Webapps are the Map, and Running Systems are the Territory
I previously wrote about a few web-based micromaterials for IP addresses and cron expressions, and while these are still very nice materials for basic learning outcomes, they are necessarily different from something that’s running in Gitpod.
The two linked materials above are fine for lower-level learning outcomes like knowledge (in the case of the IP material) and comprehension (and a bit of application, in the cron material).
Those “systems” are still based on logic that I created and embedded into the software that’s running them. So, for example, the cron strings rely on gnarly functions that I wrote myself, and therefore the assessment of whether the learner has correctly achieved the learning objective is also based on logic that I wrote myself.
Obviously, the particular learning objectives in the cron exercises are just focused on people getting familiar with turning words into a cron string and vice-versa. What would be even more useful (because a more authentic target use task) would be to have learners take a description in words and set up a cron on a running system, since this is actually the type of task you need to know cron syntax for anyway.
Likewise, just knowing what the
strace command does is nice and everything, but actually using it in a running Linux system is where the real learning happens, because that’s where the real assessment happens (ie, does the system do the thing you were trying to make it do?). Related to situated cognition, the actual expression of the knowledge lies in its use, and that’s my favorite thing about the sadservers project.
I wanted to close with a few notes about the scenarios that can’t currently be implemented in Gitpod. One of them involves determining if you’re inside a VM or a container, and given that Gitpod is by definition inside a container, this seems a bit unnecessary to implement.

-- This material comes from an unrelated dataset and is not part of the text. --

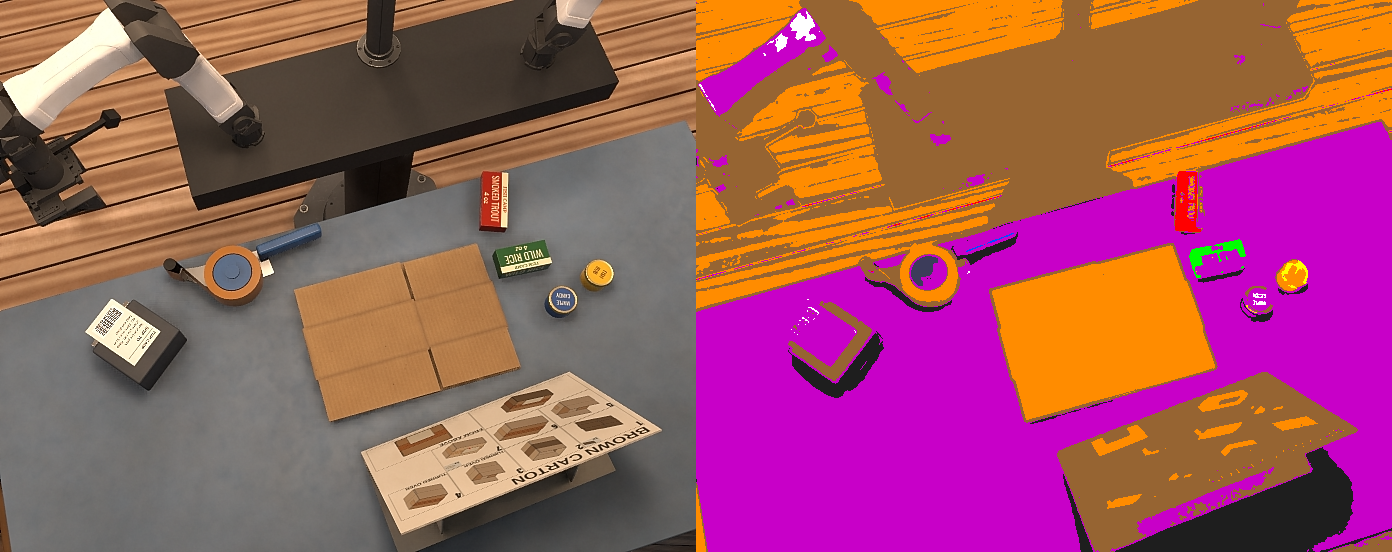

An additional exercise involves fixing a k3s deployment, and I’m currently looking into whether this is possible in Gitpod. It looks like there’s an open issue to run k3s natively, whereas it does seem possible to run k3s via emulation (it’s just a very convoluted and long setup process).
And obviously, some things will only be possible inside VMs (eg, dealing with boot issues and file system mounts), and so Gitpod is definitely not a silver bullet…
But there are a LOT of things that can be worked on inside a containerized environment, and as I continue to work through the sadservers scenarios, I’ll see if I can implement them inside Gitpod (cause it’s fun!).